I’m listening to my dad’s funeral service. He was killed riding his motorcycle 10 years ago. Witnesses said he was going 40 miles per hour. A 19-year-old waitress driving an SUV didn’t yield on a left turn. He ended up face down on the pavement. She was charged with criminally negligent homicide.
I know all that because I emailed the police department and got the report.
I didn’t go to his funeral because we hadn’t spoken in 12 years. I regret not going. My aunt, his sister, sent me a CD of the service. I ripped it to an MP3 so I could store it on my iPod. I listen to it every year on the day he died.
Maybe the best thing he taught me was how important investing is. When I was a kid he bought me a single share of Wrigley stock. I thought it was cool because every Christmas they’d send me a free box of gum. I think that’s why he chose it.
Every day I’d check the Wrigley stock price in the newspaper to see if I made money. I loved it. I didn’t really know anything about investing then, but I learned it was a way I could grow my money.
Then my parents were getting a divorce. He was moving to a different state. It was messy. I remember him telling me in the basement, “You’re going to be the man of the house now.” He showed me how to put salt in the water softener. I think I was 15 or 16.
I don’t remember very much about that time. I went to college and spent my time partying. I got nearly straight-A’s most of the time but I was miserable.
I graduated and took a job at a tech startup. It paid $36,000. I started investing $66 a month because that’s all I could afford. I put it in an S&P 500 index fund.
The Clintons have all their money in an S&P 500 index fund. Shouldn’t they be paying a team of financial advisers to tell them what to do? I guess not.
They should tell Donald Trump he’d be richer if he invested in index funds. In 1978 he was worth $100 million. If he put that money in an index fund he’d be worth $6 billion (based on the annual return since 1978 of 11.61%). Instead he only has $3 billion. Oh well.
Over the short term you don’t always make money investing though. That’s why it can be scary. I lost a lot during the Great Recession. In nine months my portfolio went from $175,000 to $120,000. I was thinking, “I should have sold everything when I had the chance.”
I knew that over the long term the market always goes up. So as delusional as it felt I kept on investing. Looking back, it’s hard to pick out when the recession happened for me.
Warren Buffett says, “Investing is simple, but it’s not easy.” It’s true. You can put all your money in index funds. That’s simple. Then you have to do nothing. That’s hard. Do you remember in early 2016 when the S&P 500 lost more than 10%?
People get scared when that happens and they sell. But the market rebounded and it’s now up over 4% for the year. They get back in. Buy high and sell low.
The mistake most investors make is not knowing how they’re going to react when the market goes down. What you can do is figure out how much risk you can tolerate, and then invest your money appropriately between stocks and bonds.

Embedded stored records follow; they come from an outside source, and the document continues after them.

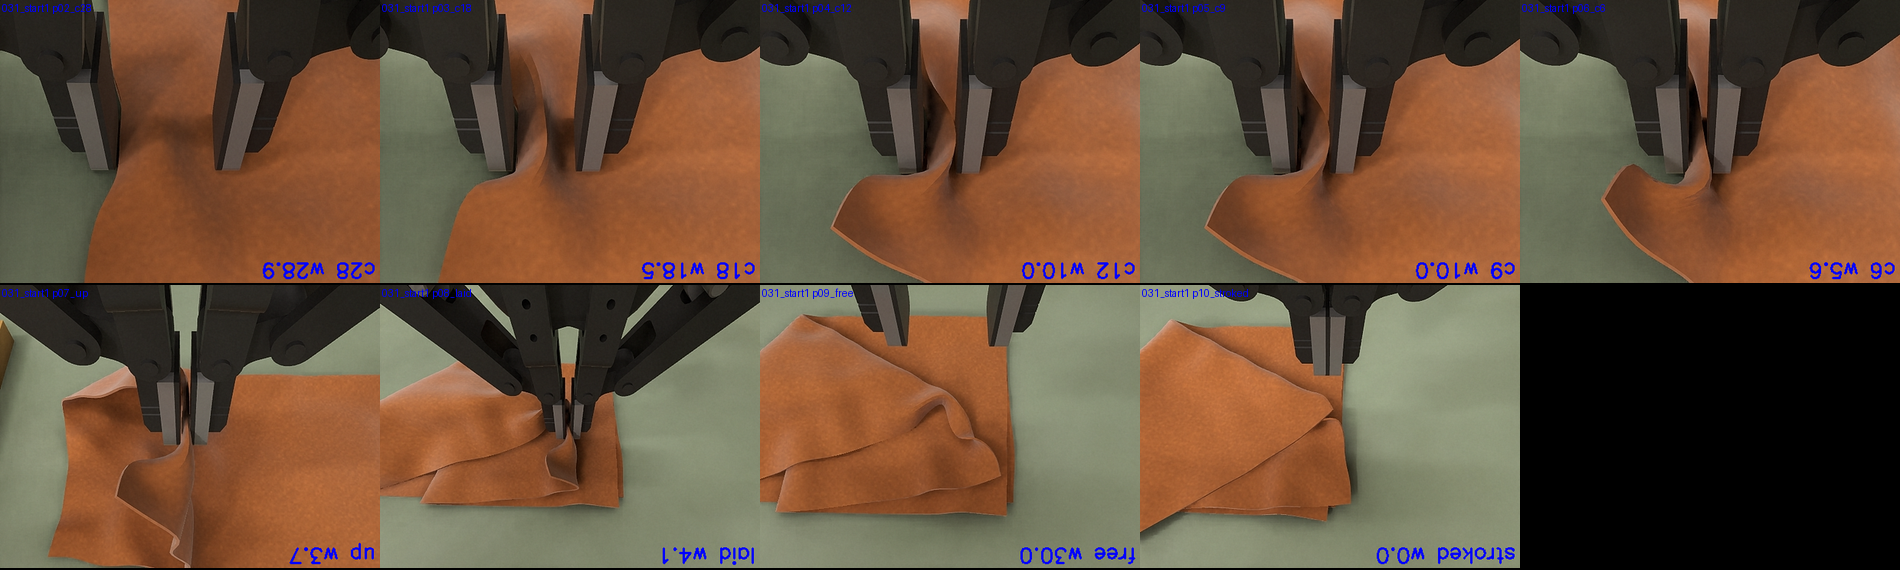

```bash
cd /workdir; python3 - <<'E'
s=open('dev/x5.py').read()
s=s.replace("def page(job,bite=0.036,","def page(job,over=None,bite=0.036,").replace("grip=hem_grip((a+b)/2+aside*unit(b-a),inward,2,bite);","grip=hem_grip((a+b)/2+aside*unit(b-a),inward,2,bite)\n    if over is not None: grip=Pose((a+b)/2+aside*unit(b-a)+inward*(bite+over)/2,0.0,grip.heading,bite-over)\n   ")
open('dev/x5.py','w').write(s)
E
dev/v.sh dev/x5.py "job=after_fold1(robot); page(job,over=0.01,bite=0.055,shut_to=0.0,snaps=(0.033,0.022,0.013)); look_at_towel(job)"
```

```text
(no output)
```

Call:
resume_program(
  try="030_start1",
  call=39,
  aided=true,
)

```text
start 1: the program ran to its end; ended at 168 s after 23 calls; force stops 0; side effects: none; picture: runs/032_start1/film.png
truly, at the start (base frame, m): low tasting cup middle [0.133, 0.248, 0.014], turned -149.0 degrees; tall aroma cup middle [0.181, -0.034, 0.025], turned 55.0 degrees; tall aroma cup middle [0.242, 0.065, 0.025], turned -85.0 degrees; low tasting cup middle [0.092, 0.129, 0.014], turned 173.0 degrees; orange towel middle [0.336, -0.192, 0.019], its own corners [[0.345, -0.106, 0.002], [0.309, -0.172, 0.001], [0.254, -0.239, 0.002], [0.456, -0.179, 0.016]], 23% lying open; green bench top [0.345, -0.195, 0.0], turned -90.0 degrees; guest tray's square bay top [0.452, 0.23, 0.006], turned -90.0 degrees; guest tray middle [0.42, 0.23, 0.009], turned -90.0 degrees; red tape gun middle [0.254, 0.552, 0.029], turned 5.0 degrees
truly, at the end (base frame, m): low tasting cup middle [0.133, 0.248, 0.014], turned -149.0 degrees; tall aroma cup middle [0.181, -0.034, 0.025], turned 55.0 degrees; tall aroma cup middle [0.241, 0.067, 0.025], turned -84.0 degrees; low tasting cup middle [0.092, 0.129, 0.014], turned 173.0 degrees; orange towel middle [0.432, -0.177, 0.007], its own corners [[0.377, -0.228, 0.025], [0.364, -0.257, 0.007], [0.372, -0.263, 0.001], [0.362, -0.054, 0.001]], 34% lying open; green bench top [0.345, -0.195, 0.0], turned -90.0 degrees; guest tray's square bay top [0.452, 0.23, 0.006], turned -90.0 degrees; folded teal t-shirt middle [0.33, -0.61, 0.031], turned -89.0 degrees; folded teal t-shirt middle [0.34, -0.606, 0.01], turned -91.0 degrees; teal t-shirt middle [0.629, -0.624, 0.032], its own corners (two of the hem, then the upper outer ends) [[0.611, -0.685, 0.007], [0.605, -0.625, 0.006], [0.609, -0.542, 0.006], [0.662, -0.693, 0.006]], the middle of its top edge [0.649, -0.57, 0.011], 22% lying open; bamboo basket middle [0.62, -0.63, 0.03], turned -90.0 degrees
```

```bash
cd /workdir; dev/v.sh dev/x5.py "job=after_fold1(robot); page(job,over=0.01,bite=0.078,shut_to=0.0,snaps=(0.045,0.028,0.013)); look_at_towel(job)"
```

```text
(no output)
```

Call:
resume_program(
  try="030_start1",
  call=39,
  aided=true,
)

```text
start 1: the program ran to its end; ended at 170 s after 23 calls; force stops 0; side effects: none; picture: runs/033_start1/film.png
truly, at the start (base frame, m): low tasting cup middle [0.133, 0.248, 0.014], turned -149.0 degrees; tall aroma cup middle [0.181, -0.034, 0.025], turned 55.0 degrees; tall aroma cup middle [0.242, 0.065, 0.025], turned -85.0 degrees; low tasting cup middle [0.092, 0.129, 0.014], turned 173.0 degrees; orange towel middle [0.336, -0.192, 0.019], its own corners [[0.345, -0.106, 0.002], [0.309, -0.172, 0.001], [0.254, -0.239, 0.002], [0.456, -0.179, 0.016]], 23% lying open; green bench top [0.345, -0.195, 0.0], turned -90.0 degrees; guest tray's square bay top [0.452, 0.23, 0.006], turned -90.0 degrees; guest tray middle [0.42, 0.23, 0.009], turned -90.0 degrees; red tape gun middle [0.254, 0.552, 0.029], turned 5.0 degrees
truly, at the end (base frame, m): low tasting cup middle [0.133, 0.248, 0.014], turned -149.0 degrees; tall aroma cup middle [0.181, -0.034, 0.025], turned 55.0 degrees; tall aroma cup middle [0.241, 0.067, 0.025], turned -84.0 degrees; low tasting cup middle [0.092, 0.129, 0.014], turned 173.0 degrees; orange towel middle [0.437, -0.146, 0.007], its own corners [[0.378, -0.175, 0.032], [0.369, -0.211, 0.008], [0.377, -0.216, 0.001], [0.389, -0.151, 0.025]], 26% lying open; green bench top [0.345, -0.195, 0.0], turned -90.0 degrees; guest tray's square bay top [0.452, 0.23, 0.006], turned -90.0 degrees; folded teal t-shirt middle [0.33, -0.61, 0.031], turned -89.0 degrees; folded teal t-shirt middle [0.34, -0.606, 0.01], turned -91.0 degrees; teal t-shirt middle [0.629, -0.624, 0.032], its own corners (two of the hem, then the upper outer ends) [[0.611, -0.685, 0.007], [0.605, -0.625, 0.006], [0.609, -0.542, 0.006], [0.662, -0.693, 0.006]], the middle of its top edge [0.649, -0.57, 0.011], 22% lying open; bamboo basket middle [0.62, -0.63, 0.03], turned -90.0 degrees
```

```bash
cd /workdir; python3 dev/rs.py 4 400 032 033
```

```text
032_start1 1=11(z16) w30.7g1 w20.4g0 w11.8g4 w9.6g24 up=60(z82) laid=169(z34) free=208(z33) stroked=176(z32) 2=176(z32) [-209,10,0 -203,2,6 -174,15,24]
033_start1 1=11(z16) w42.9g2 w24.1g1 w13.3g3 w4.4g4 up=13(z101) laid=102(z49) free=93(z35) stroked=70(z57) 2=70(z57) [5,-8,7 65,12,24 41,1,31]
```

If you can tolerate more risk, invest a larger percentage in stocks. Are you more risk averse? Do the opposite and invest more in bonds. This is something called asset allocation, and one of the best books about it is The Intelligent Asset Allocator by William Bernstein.
There’s a chart in that book that says if you can tolerate losing 35% of your portfolio, but earn higher returns over the long term, then invest 80% in stocks and 20% in bonds. If you can tolerate losing 20%, invest 50% in stocks and 50% in bonds. And if you can tolerate losing just 5% then invest 20% in stocks and 80% in bonds.
What you’re doing with asset allocation is managing risk. Yes, you’ll still feel scared when the market goes down and you’re losing money. That’s natural. But you’ll be less likely to react and ironically end up doing a risky thing, like selling at the worst possible time.